The industry facing the greatest restrictions under Toronto’s modified stage 2 lockdown accounts for one of the smallest sources of COVID-19 outbreaks.
As the 28-day lockdown comes to its final days, new COVID-19 projections released by the province’s top healthcare officials show that between August 1 and October 24, gyms and sports were linked to six outbreaks in the city – accounting for 3% of the total.
As the source of 27 outbreaks, restaurants, bars, and clubs accounted for 14% of coronavirus outbreaks the city reordered in the same time period.
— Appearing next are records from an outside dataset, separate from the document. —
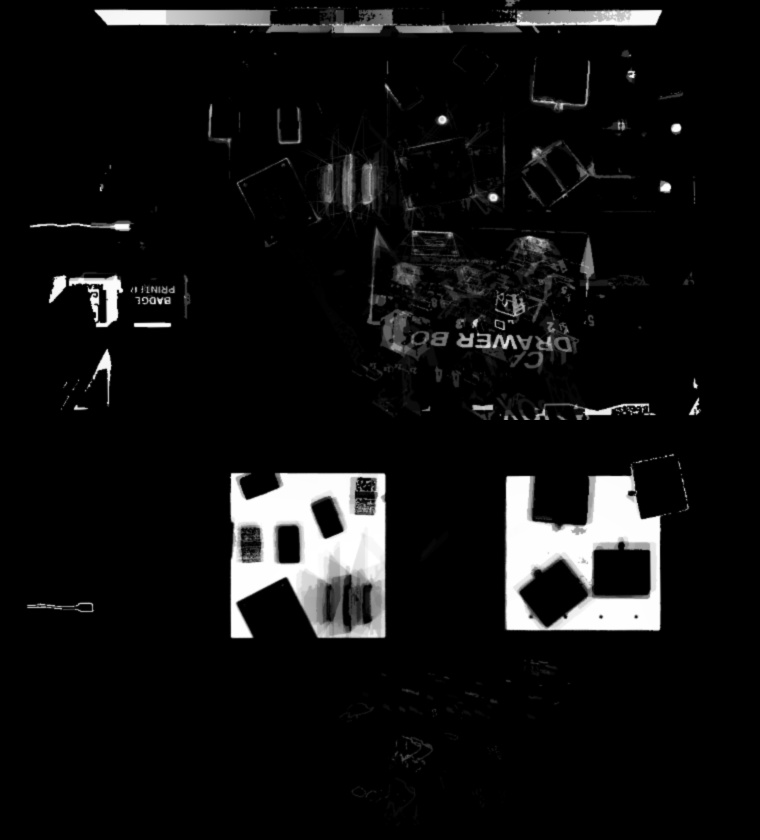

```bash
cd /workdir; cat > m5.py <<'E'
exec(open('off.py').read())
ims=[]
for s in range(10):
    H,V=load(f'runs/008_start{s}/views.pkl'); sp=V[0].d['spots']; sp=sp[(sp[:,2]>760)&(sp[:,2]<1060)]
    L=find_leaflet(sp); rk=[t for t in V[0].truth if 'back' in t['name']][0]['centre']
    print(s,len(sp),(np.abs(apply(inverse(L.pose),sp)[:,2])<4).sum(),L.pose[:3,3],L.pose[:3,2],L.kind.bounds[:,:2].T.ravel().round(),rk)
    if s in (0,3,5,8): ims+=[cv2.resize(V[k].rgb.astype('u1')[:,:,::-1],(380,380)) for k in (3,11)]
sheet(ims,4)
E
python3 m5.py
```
Earlier this month, Dr. Eileen de Villa, Toronto’s top doctor, urged the province to ban indoor dining and fitness classes.
“Given the evidence I have reviewed, I am concerned if we do not act quickly to enhance public health measures, we will not adequately mitigate the immediate health risks to the public,” de Villa wrote to the province.
Since October 10, indoor dining and gyms have been closed in the city to help mitigate the second wave of the virus.
Following an outbreak at a Hamilton SpinCo Studio earlier this month, the city’s medical officer of health, Dr. Elizabeth Richardson, explained that gyms are higher risk environments because people tend not to wear masks since they’re exercising and they breath more frequently and deeply. Hamilton remains in stage 3.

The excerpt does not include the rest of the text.